Benefits of certificate programs
Certificate programs take a variety of forms nationwide. They are offered by two-year community colleges, by four-year colleges, and, increasingly, by for-profit organizations. Programs vary in duration, falling into three general categories, with some requiring less than one academic year of work, some at least one but less than two academic years, and some requiring two to four years of work. The programs collectively awarded approximately 800,000 certificates in 2009, up more than 250% from the roughly 300,000 certificates awarded in 1994. Across all programs, awards are heavily skewed toward health care, which represented 44.1% of all certificates awarded in 2009. According to data compiled from the Integrated Postsecondary Education Data System (IPEDS), which surveys all postsecondary institutions participating in federal student financial aid programs, the growth rate for certificate programs has been significantly faster than that for postsecondary degree production, where between 1994 and 2009 the number of associate’s degrees awarded grew 53.2% and bachelor’s degrees grew 38.3%.
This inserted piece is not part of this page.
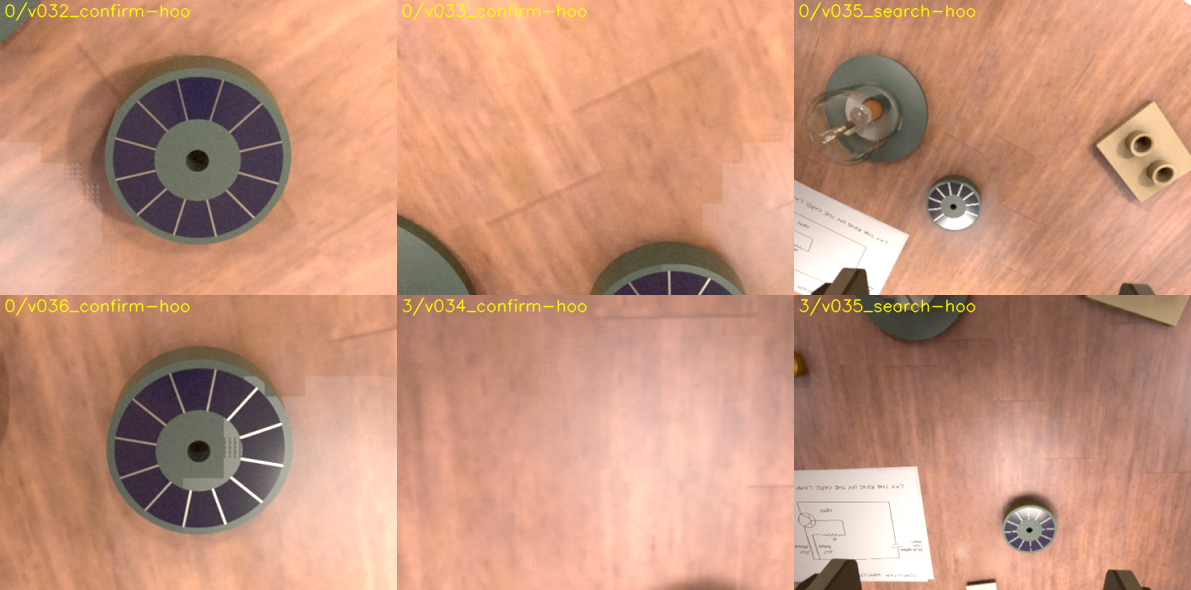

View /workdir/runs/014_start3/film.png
Although data are limited and often difficult to compare, there is some evidence that certificate programs have a higher success rate than degree programs in graduating students, and that certificate programs are probably more economically efficient than associate’s degree–oriented programs.
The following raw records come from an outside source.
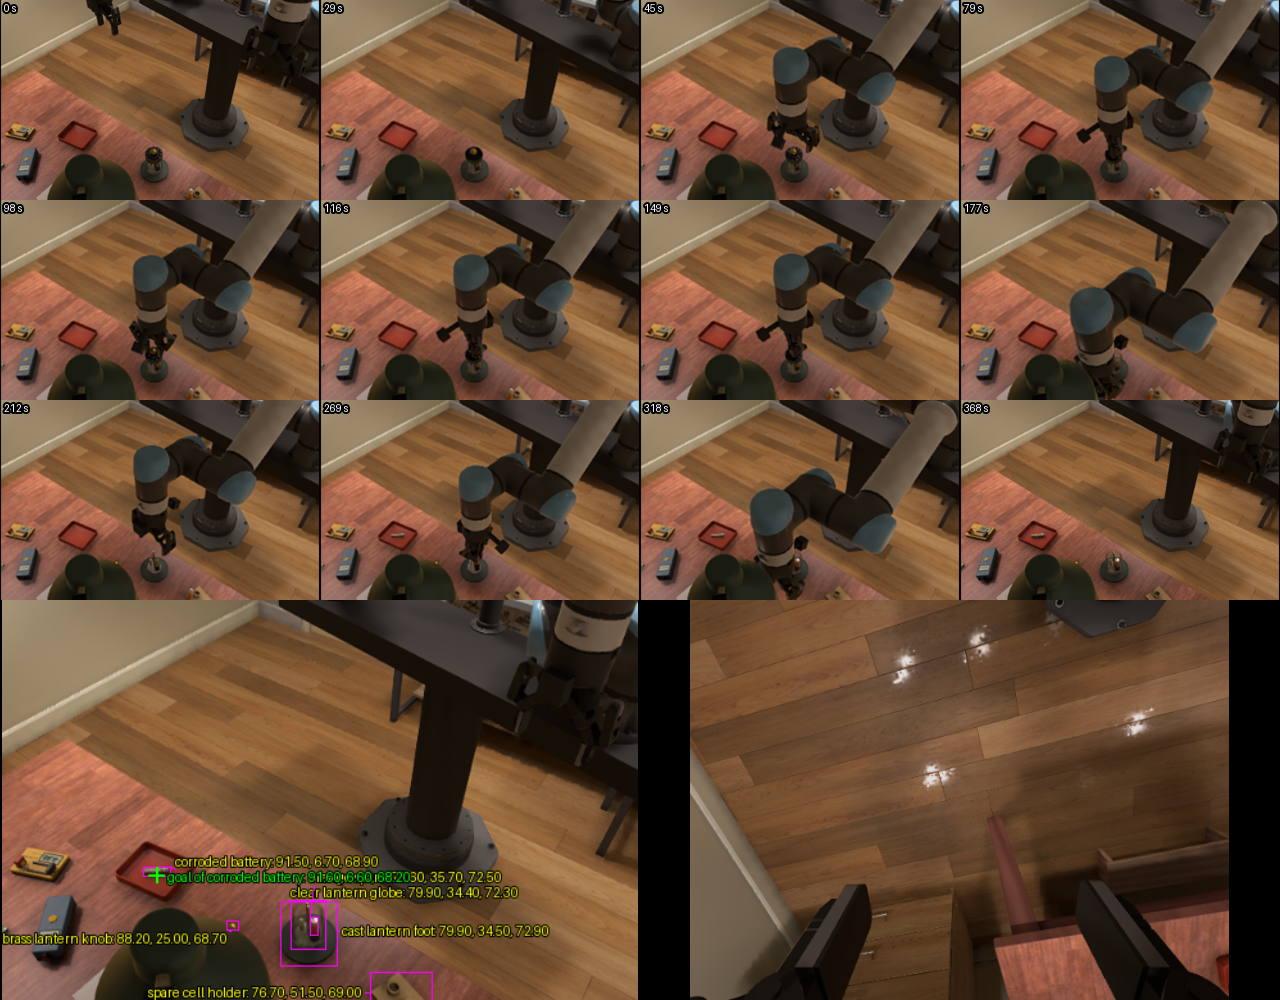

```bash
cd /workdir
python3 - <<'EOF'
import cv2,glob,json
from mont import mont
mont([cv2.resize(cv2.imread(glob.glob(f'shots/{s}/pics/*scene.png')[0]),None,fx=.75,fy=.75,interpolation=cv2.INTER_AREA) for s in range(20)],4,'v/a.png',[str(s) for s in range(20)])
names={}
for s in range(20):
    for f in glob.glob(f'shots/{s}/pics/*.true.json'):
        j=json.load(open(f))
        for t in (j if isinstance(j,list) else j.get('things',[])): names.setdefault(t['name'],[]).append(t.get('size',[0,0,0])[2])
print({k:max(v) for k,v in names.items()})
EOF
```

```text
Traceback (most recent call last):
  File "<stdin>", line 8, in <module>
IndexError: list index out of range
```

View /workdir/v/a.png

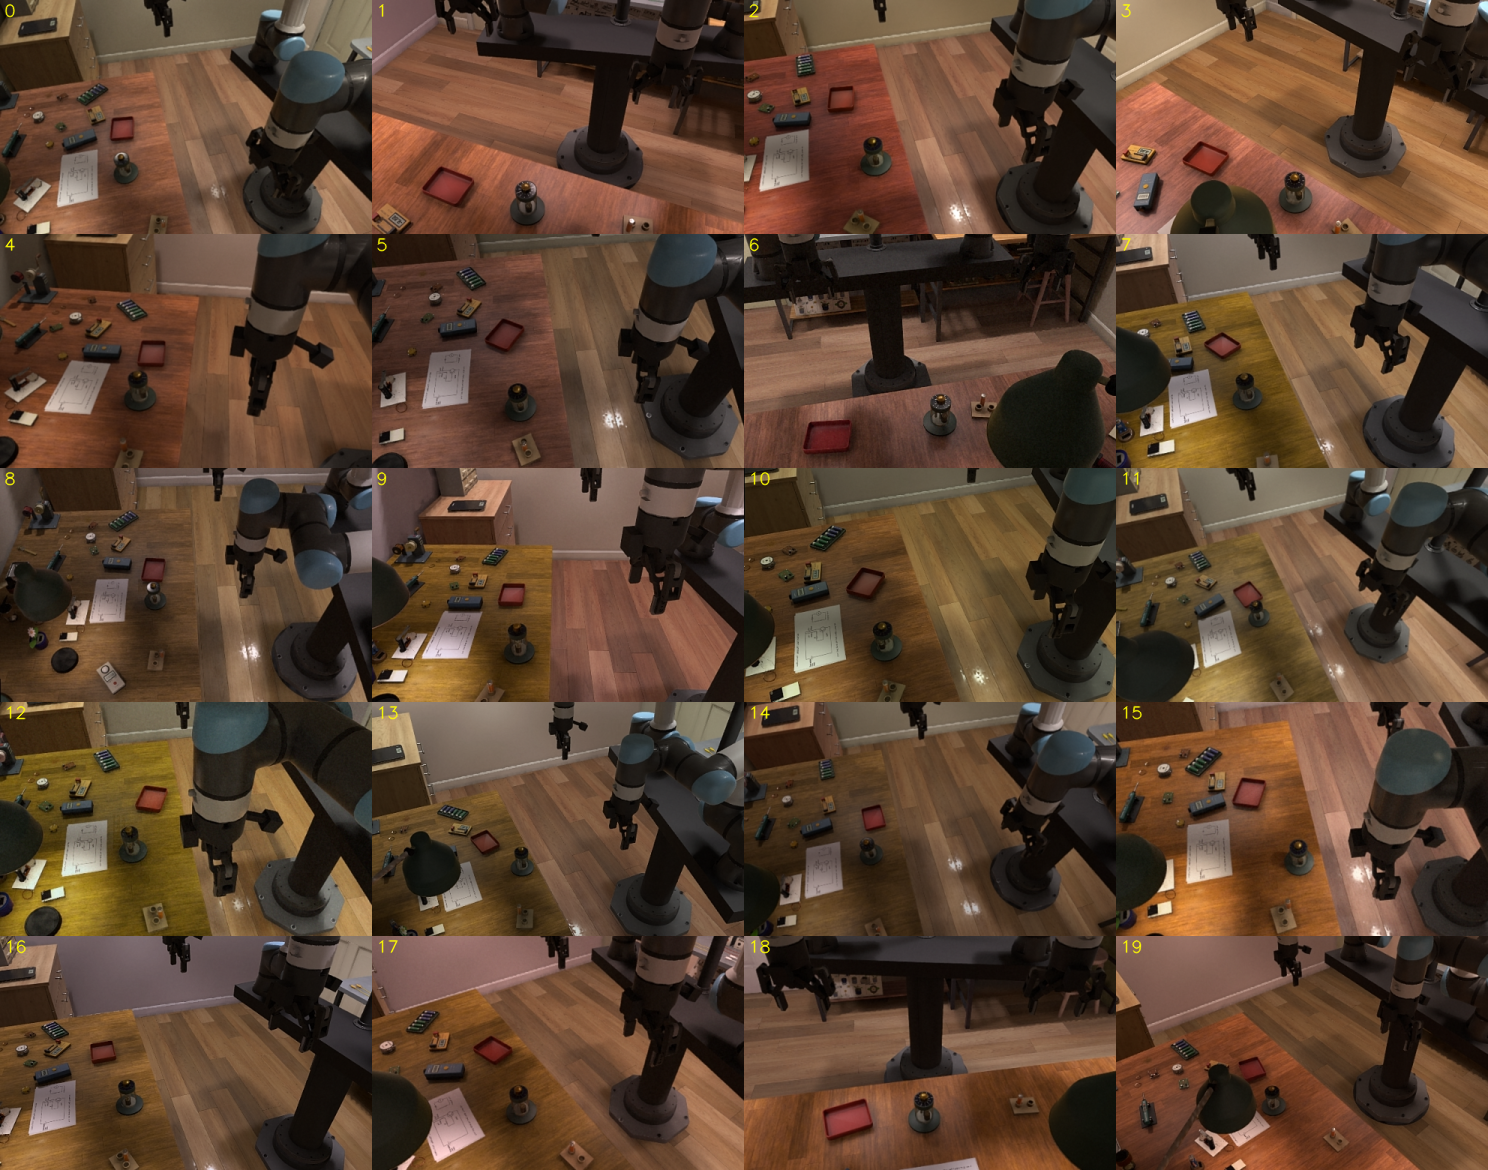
Data on the economic returns to students are clearer, although still incomplete. For example, research drawing on a number of national surveys is generally consistent in reporting that individuals who have one year of study after high school earn 5 to 10% more than individuals who have no postsecondary education or training, and this earnings advantage increases with additional training beyond one year. This research also indicates, however, that postsecondary participation of less than one year seems to produce little earnings return.
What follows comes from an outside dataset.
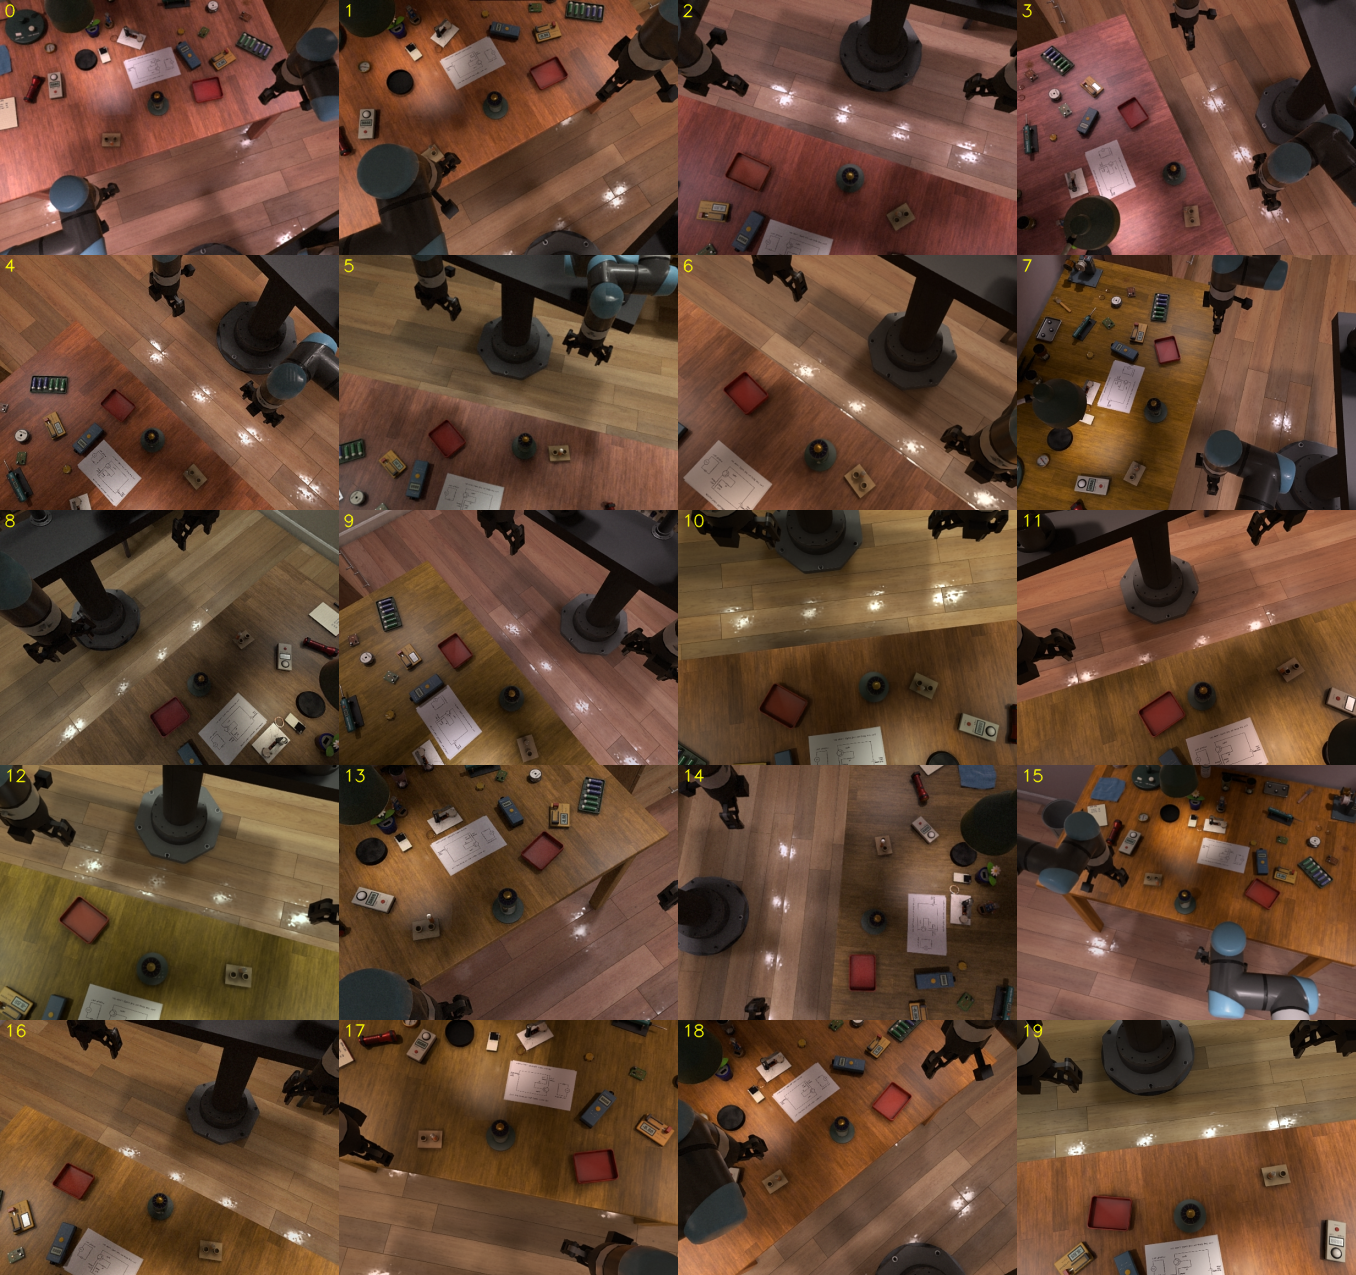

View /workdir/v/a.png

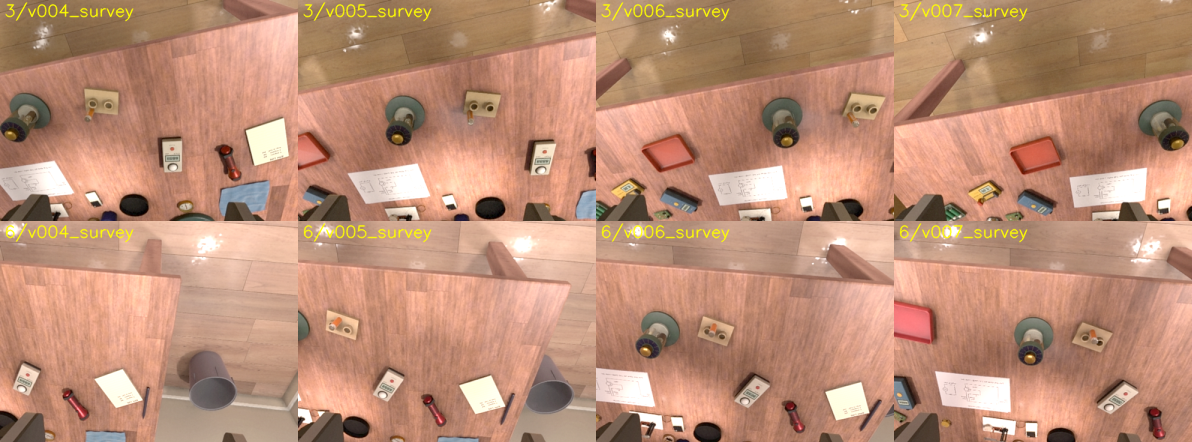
Further, research at the state level more consistently finds significant earnings advantage to certificates for programs of one year and more. Most of this research rests on matching student records against wage data available through state-maintained unemployment insurance records. Not all states routinely make these earnings comparisons or, if they do, choose not to make this information publically accessible. However, enough do to conclude that certificates for programs of at least one year of study almost always offer good labor market returns to recipients and that they provide a platform for career entry and advancement in occupations paying family-supporting wages.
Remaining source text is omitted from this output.